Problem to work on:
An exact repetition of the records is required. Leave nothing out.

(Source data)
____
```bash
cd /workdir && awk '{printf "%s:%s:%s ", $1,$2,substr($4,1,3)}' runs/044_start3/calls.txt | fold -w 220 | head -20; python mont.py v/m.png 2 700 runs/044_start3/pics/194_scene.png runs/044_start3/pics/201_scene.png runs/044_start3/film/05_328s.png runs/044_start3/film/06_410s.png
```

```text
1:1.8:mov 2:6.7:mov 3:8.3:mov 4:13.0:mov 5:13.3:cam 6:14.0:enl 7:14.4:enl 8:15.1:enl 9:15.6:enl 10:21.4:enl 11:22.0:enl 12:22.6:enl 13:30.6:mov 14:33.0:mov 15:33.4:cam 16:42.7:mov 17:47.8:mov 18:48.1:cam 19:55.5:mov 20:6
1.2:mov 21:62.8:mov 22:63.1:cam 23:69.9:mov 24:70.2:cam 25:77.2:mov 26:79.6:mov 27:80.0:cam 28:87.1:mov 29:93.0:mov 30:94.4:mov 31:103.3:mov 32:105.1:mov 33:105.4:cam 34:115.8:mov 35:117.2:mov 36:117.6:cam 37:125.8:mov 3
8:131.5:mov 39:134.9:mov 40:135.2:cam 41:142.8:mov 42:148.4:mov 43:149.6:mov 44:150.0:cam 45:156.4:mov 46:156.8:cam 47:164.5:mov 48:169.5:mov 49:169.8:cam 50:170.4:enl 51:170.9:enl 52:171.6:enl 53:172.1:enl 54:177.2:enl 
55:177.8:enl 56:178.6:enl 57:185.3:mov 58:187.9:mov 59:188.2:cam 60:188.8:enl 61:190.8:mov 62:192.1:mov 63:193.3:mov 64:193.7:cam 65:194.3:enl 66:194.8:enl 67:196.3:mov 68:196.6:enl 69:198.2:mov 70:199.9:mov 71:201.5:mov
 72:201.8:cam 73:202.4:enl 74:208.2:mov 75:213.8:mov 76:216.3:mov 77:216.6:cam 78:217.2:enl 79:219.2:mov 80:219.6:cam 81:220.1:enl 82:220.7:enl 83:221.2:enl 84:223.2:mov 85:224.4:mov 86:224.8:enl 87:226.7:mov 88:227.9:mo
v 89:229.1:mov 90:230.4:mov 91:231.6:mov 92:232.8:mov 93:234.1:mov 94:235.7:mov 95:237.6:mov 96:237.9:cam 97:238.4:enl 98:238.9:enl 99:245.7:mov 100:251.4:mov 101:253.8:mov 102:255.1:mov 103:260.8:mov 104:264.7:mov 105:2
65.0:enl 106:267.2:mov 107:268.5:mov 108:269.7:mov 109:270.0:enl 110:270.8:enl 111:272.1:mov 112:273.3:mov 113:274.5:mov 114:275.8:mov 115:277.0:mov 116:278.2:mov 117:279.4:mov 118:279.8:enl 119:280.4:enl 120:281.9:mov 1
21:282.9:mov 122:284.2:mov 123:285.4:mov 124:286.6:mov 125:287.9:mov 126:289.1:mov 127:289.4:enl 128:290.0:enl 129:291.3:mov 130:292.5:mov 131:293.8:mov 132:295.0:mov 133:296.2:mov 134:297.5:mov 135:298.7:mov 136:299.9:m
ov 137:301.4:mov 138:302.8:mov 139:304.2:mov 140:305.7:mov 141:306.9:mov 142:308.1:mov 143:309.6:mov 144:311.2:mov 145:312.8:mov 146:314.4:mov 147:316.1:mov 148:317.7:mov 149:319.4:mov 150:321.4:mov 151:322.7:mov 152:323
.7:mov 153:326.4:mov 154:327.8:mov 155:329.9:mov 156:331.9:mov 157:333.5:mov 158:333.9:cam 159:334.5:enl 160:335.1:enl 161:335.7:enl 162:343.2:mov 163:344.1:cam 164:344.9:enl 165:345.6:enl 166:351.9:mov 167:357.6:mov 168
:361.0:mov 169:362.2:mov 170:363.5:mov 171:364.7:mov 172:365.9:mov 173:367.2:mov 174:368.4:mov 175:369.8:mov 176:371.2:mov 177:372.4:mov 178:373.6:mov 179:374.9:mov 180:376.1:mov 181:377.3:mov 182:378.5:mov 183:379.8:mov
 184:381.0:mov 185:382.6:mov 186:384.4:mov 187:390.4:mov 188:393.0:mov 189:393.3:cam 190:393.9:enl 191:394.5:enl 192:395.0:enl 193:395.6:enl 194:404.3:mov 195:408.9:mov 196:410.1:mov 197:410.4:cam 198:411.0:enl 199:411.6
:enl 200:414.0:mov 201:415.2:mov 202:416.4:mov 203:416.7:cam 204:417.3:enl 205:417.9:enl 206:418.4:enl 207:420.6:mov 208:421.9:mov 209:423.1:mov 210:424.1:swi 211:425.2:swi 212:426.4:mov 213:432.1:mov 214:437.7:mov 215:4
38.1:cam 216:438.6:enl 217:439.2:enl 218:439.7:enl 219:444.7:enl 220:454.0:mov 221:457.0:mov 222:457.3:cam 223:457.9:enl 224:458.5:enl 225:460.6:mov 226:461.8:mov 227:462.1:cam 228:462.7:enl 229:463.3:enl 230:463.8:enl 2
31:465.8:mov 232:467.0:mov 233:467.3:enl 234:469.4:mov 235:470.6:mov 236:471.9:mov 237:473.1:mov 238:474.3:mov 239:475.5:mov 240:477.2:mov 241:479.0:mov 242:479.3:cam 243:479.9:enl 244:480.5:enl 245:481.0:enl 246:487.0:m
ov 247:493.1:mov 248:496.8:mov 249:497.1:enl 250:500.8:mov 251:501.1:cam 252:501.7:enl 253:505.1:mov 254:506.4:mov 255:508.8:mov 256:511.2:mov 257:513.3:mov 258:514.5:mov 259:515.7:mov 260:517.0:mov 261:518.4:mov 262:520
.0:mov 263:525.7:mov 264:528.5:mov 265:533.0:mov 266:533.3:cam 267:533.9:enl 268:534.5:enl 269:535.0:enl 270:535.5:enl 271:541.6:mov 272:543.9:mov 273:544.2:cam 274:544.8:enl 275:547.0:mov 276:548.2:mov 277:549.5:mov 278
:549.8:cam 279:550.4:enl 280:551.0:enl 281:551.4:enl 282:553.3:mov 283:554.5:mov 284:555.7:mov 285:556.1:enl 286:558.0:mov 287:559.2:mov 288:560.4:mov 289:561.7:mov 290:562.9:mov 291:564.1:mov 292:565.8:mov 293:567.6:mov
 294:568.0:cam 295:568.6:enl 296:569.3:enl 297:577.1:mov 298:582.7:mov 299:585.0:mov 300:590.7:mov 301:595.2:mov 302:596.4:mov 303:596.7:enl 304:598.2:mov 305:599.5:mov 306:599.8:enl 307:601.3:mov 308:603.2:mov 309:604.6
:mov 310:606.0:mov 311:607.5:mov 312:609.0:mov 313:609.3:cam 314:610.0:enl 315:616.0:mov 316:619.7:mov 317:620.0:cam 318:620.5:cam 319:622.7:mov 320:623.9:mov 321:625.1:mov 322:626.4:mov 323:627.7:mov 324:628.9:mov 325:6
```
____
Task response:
```bash
cd /workdir && awk '{printf "%s:%s:%s ", $1,$2,substr($4,1,3)}' runs/044_start3/calls.txt | fold -w 220 | head -20; python mont.py v/m.png 2 700 runs/044_start3/pics/194_scene.png runs/044_start3/pics/201_scene.png runs/044_start3/film/05_328s.png runs/044_start3/film/06_410s.png
```

```text
1:1.8:mov 2:6.7:mov 3:8.3:mov 4:13.0:mov 5:13.3:cam 6:14.0:enl 7:14.4:enl 8:15.1:enl 9:15.6:enl 10:21.4:enl 11:22.0:enl 12:22.6:enl 13:30.6:mov 14:33.0:mov 15:33.4:cam 16:42.7:mov 17:47.8:mov 18:48.1:cam 19:55.5:mov 20:6
1.2:mov 21:62.8:mov 22:63.1:cam 23:69.9:mov 24:70.2:cam 25:77.2:mov 26:79.6:mov 27:80.0:cam 28:87.1:mov 29:93.0:mov 30:94.4:mov 31:103.3:mov 32:105.1:mov 33:105.4:cam 34:115.8:mov 35:117.2:mov 36:117.6:cam 37:125.8:mov 3
8:131.5:mov 39:134.9:mov 40:135.2:cam 41:142.8:mov 42:148.4:mov 43:149.6:mov 44:150.0:cam 45:156.4:mov 46:156.8:cam 47:164.5:mov 48:169.5:mov 49:169.8:cam 50:170.4:enl 51:170.9:enl 52:171.6:enl 53:172.1:enl 54:177.2:enl 
55:177.8:enl 56:178.6:enl 57:185.3:mov 58:187.9:mov 59:188.2:cam 60:188.8:enl 61:190.8:mov 62:192.1:mov 63:193.3:mov 64:193.7:cam 65:194.3:enl 66:194.8:enl 67:196.3:mov 68:196.6:enl 69:198.2:mov 70:199.9:mov 71:201.5:mov
 72:201.8:cam 73:202.4:enl 74:208.2:mov 75:213.8:mov 76:216.3:mov 77:216.6:cam 78:217.2:enl 79:219.2:mov 80:219.6:cam 81:220.1:enl 82:220.7:enl 83:221.2:enl 84:223.2:mov 85:224.4:mov 86:224.8:enl 87:226.7:mov 88:227.9:mo
v 89:229.1:mov 90:230.4:mov 91:231.6:mov 92:232.8:mov 93:234.1:mov 94:235.7:mov 95:237.6:mov 96:237.9:cam 97:238.4:enl 98:238.9:enl 99:245.7:mov 100:251.4:mov 101:253.8:mov 102:255.1:mov 103:260.8:mov 104:264.7:mov 105:2
65.0:enl 106:267.2:mov 107:268.5:mov 108:269.7:mov 109:270.0:enl 110:270.8:enl 111:272.1:mov 112:273.3:mov 113:274.5:mov 114:275.8:mov 115:277.0:mov 116:278.2:mov 117:279.4:mov 118:279.8:enl 119:280.4:enl 120:281.9:mov 1
21:282.9:mov 122:284.2:mov 123:285.4:mov 124:286.6:mov 125:287.9:mov 126:289.1:mov 127:289.4:enl 128:290.0:enl 129:291.3:mov 130:292.5:mov 131:293.8:mov 132:295.0:mov 133:296.2:mov 134:297.5:mov 135:298.7:mov 136:299.9:m
ov 137:301.4:mov 138:302.8:mov 139:304.2:mov 140:305.7:mov 141:306.9:mov 142:308.1:mov 143:309.6:mov 144:311.2:mov 145:312.8:mov 146:314.4:mov 147:316.1:mov 148:317.7:mov 149:319.4:mov 150:321.4:mov 151:322.7:mov 152:323
.7:mov 153:326.4:mov 154:327.8:mov 155:329.9:mov 156:331.9:mov 157:333.5:mov 158:333.9:cam 159:334.5:enl 160:335.1:enl 161:335.7:enl 162:343.2:mov 163:344.1:cam 164:344.9:enl 165:345.6:enl 166:351.9:mov 167:357.6:mov 168
:361.0:mov 169:362.2:mov 170:363.5:mov 171:364.7:mov 172:365.9:mov 173:367.2:mov 174:368.4:mov 175:369.8:mov 176:371.2:mov 177:372.4:mov 178:373.6:mov 179:374.9:mov 180:376.1:mov 181:377.3:mov 182:378.5:mov 183:379.8:mov
 184:381.0:mov 185:382.6:mov 186:384.4:mov 187:390.4:mov 188:393.0:mov 189:393.3:cam 190:393.9:enl 191:394.5:enl 192:395.0:enl 193:395.6:enl 194:404.3:mov 195:408.9:mov 196:410.1:mov 197:410.4:cam 198:411.0:enl 199:411.6
:enl 200:414.0:mov 201:415.2:mov 202:416.4:mov 203:416.7:cam 204:417.3:enl 205:417.9:enl 206:418.4:enl 207:420.6:mov 208:421.9:mov 209:423.1:mov 210:424.1:swi 211:425.2:swi 212:426.4:mov 213:432.1:mov 214:437.7:mov 215:4
38.1:cam 216:438.6:enl 217:439.2:enl 218:439.7:enl 219:444.7:enl 220:454.0:mov 221:457.0:mov 222:457.3:cam 223:457.9:enl 224:458.5:enl 225:460.6:mov 226:461.8:mov 227:462.1:cam 228:462.7:enl 229:463.3:enl 230:463.8:enl 2
31:465.8:mov 232:467.0:mov 233:467.3:enl 234:469.4:mov 235:470.6:mov 236:471.9:mov 237:473.1:mov 238:474.3:mov 239:475.5:mov 240:477.2:mov 241:479.0:mov 242:479.3:cam 243:479.9:enl 244:480.5:enl 245:481.0:enl 246:487.0:m
ov 247:493.1:mov 248:496.8:mov 249:497.1:enl 250:500.8:mov 251:501.1:cam 252:501.7:enl 253:505.1:mov 254:506.4:mov 255:508.8:mov 256:511.2:mov 257:513.3:mov 258:514.5:mov 259:515.7:mov 260:517.0:mov 261:518.4:mov 262:520
.0:mov 263:525.7:mov 264:528.5:mov 265:533.0:mov 266:533.3:cam 267:533.9:enl 268:534.5:enl 269:535.0:enl 270:535.5:enl 271:541.6:mov 272:543.9:mov 273:544.2:cam 274:544.8:enl 275:547.0:mov 276:548.2:mov 277:549.5:mov 278
:549.8:cam 279:550.4:enl 280:551.0:enl 281:551.4:enl 282:553.3:mov 283:554.5:mov 284:555.7:mov 285:556.1:enl 286:558.0:mov 287:559.2:mov 288:560.4:mov 289:561.7:mov 290:562.9:mov 291:564.1:mov 292:565.8:mov 293:567.6:mov
 294:568.0:cam 295:568.6:enl 296:569.3:enl 297:577.1:mov 298:582.7:mov 299:585.0:mov 300:590.7:mov 301:595.2:mov 302:596.4:mov 303:596.7:enl 304:598.2:mov 305:599.5:mov 306:599.8:enl 307:601.3:mov 308:603.2:mov 309:604.6
:mov 310:606.0:mov 311:607.5:mov 312:609.0:mov 313:609.3:cam 314:610.0:enl 315:616.0:mov 316:619.7:mov 317:620.0:cam 318:620.5:cam 319:622.7:mov 320:623.9:mov 321:625.1:mov 322:626.4:mov 323:627.7:mov 324:628.9:mov 325:6
```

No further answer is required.